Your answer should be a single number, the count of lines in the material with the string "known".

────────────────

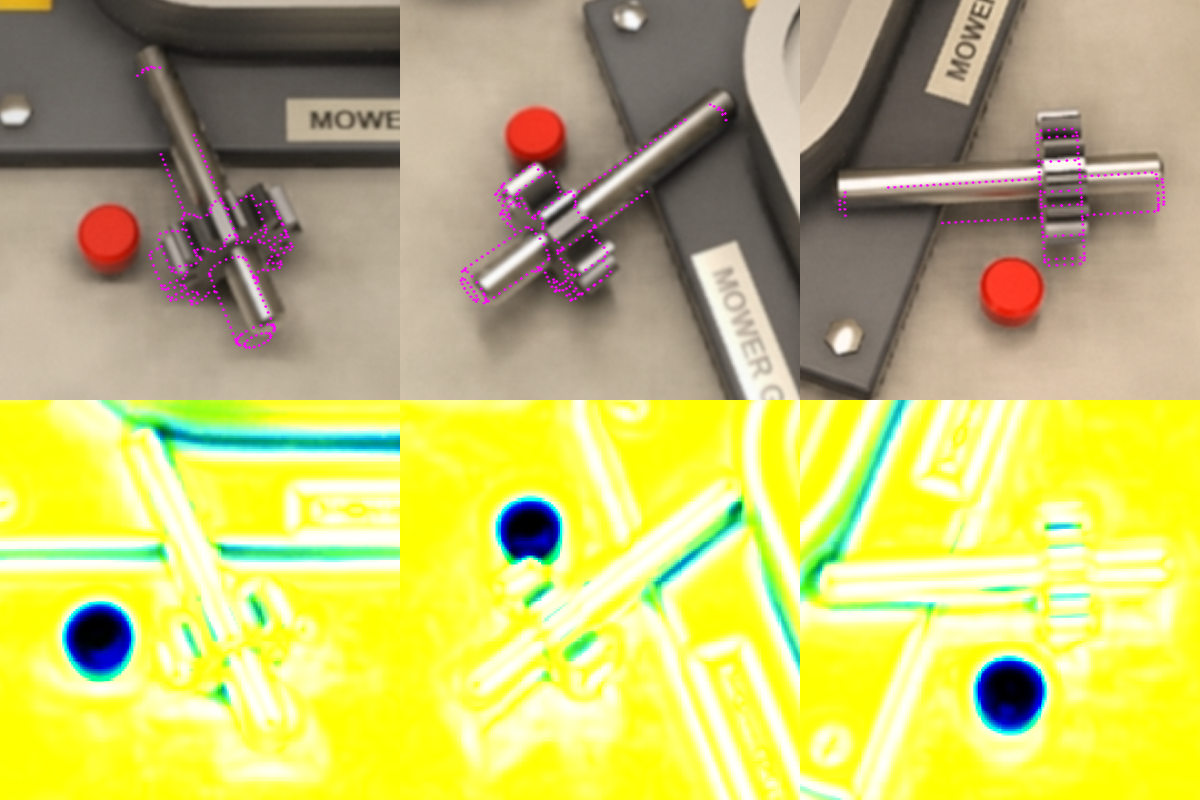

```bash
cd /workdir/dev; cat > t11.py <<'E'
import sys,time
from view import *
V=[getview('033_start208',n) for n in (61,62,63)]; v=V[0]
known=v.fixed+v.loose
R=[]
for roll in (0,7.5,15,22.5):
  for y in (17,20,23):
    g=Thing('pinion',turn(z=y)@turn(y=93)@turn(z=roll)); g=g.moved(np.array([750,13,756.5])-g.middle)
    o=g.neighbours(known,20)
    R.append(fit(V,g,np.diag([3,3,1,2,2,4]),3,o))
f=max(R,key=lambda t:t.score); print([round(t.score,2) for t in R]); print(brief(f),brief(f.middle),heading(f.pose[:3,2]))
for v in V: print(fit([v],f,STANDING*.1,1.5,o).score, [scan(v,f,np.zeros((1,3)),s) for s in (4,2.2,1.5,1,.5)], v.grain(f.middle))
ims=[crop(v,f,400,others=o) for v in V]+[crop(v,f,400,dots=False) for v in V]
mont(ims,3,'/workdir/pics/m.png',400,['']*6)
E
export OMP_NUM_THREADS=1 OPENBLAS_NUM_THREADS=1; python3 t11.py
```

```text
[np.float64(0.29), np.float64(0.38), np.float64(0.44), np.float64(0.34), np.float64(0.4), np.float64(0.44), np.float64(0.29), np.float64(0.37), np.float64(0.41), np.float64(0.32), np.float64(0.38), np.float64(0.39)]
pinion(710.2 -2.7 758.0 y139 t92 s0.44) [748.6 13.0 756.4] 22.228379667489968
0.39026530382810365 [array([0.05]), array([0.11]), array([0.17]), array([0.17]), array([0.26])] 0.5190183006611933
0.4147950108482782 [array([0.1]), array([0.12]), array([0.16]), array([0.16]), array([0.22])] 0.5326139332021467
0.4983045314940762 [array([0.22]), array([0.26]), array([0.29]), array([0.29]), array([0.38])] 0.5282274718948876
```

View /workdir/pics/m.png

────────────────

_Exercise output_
2